According to the streaming TV and movie provider, a new default setting will enable customers to stream about three hours of content per gigabyte of data, or about 600 Kilobits per second. Netflix claims this will boost video quality, but the real takeaway is that the change could help cellphone users avoid a high monthly phone bill due to too much data use.

“Our testing found that, on cellular networks, this setting balances good video quality with lower data usage to help avoid exceeding data caps and incurring overage fees,” Netflix said in a blog post. “If you have a mobile data plan with a higher data cap, you can adjust this setting to stream at higher bitrates.”

To set your cellular data usage, select App Settings from the Netflix iOS or Android app’s menu, pick Cellular Data Usage and switch off the automatic default. From there, you can select a higher or lower data usage setting that works with your mobile data plan; there’s even an unlimited option.
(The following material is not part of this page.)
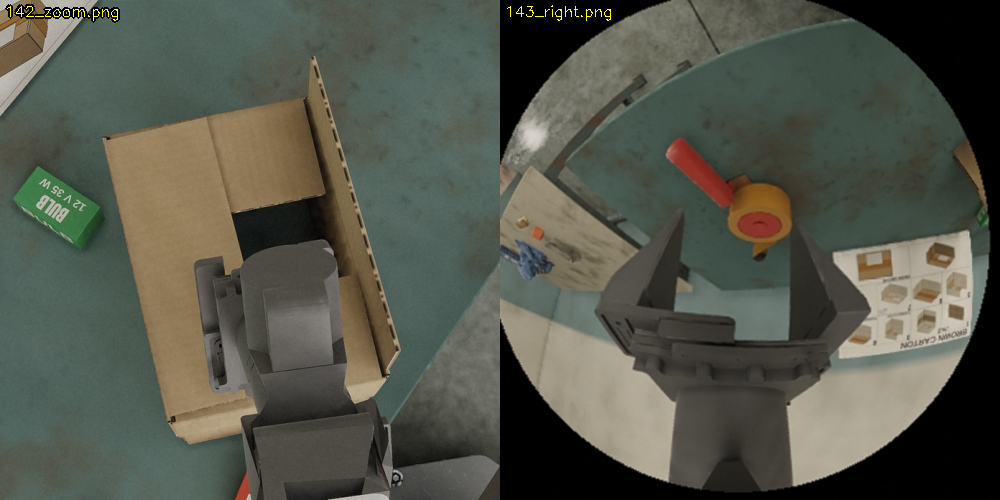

Saving on Your Cellphone Bill

Exceeding data caps is a sure way to rack up fees and hamper your budget. To get your usage in line, consider negotiating with your service provider to downgrade your plan or going elsewhere.

You may also be able to escape certain fees or pay lower rates for your cellphone service if you have a good credit score. (You can see where yours currently stands by viewing your two free credit scores, updated each month, on Credit.com.) If your credit is in rough shape, you may be able to improve your score by disputing errors on your credit report, paying down high credit card balances and limiting credit inquiries in the short-term.

You can find some more cellphone hacks that can save you money here.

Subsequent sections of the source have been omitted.